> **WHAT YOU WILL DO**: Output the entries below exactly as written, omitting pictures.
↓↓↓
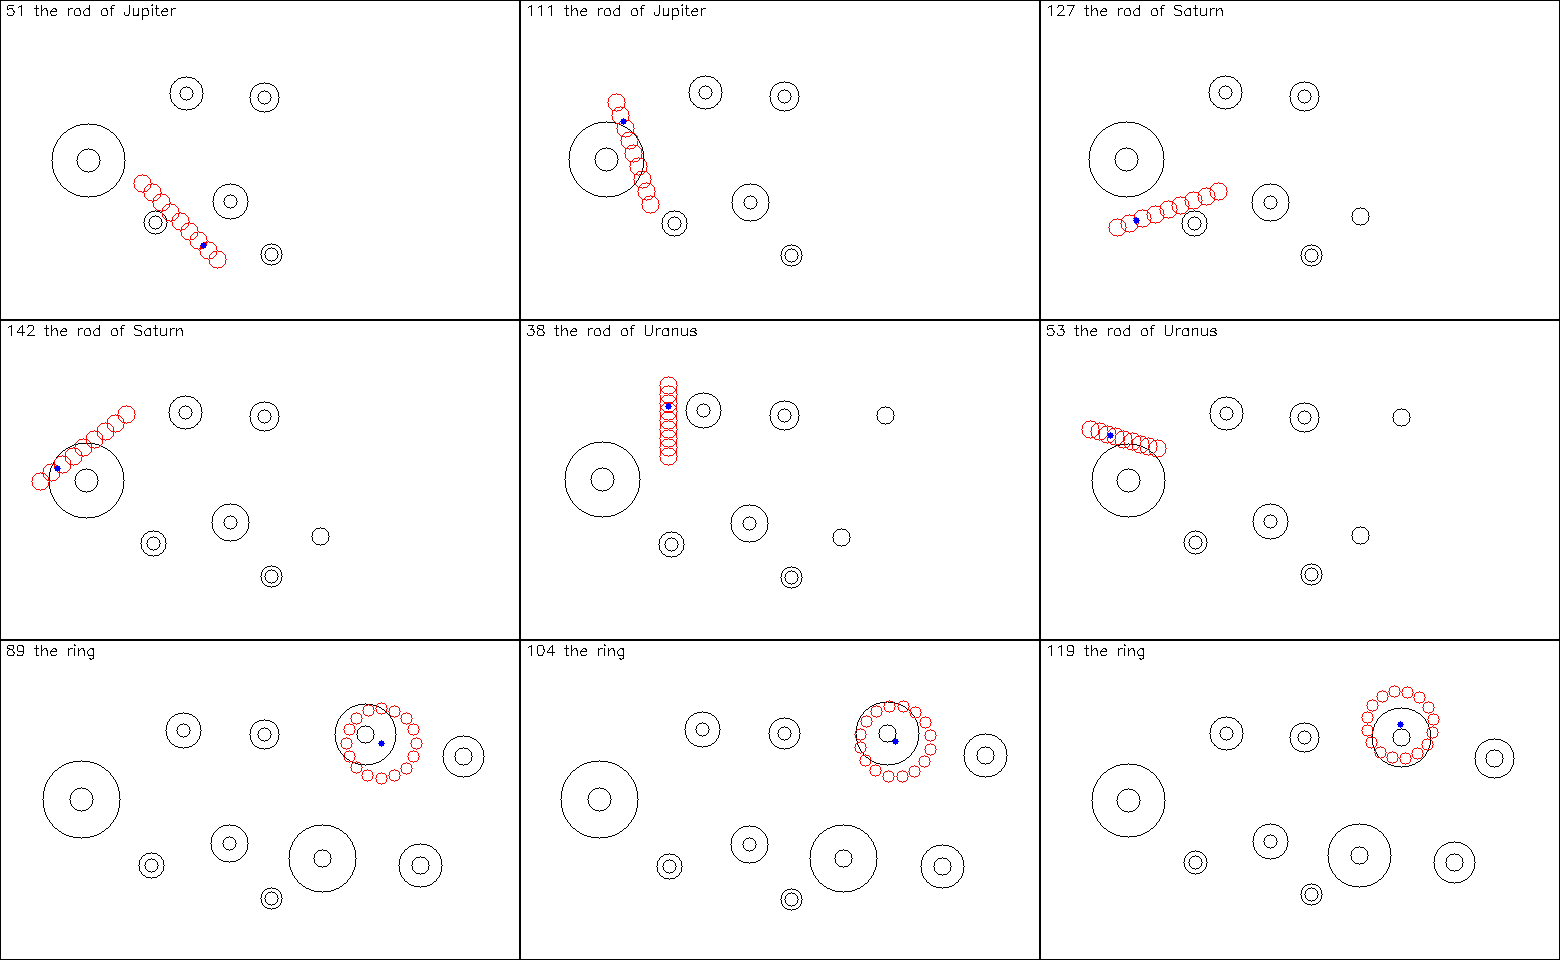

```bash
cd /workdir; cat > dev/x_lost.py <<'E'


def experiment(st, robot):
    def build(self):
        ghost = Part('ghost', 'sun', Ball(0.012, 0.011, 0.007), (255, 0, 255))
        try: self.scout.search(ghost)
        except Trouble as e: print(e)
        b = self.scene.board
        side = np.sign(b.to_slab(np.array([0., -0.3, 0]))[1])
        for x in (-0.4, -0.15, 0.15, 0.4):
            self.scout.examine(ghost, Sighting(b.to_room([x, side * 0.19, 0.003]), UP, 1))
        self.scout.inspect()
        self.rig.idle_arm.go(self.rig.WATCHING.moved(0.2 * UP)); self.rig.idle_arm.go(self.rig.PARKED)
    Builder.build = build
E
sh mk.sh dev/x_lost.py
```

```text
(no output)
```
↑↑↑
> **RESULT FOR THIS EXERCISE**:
```bash
cd /workdir; cat > dev/x_lost.py <<'E'


def experiment(st, robot):
    def build(self):
        ghost = Part('ghost', 'sun', Ball(0.012, 0.011, 0.007), (255, 0, 255))
        try: self.scout.search(ghost)
        except Trouble as e: print(e)
        b = self.scene.board
        side = np.sign(b.to_slab(np.array([0., -0.3, 0]))[1])
        for x in (-0.4, -0.15, 0.15, 0.4):
            self.scout.examine(ghost, Sighting(b.to_room([x, side * 0.19, 0.003]), UP, 1))
        self.scout.inspect()
        self.rig.idle_arm.go(self.rig.WATCHING.moved(0.2 * UP)); self.rig.idle_arm.go(self.rig.PARKED)
    Builder.build = build
E
sh mk.sh dev/x_lost.py
```

```text
(no output)
```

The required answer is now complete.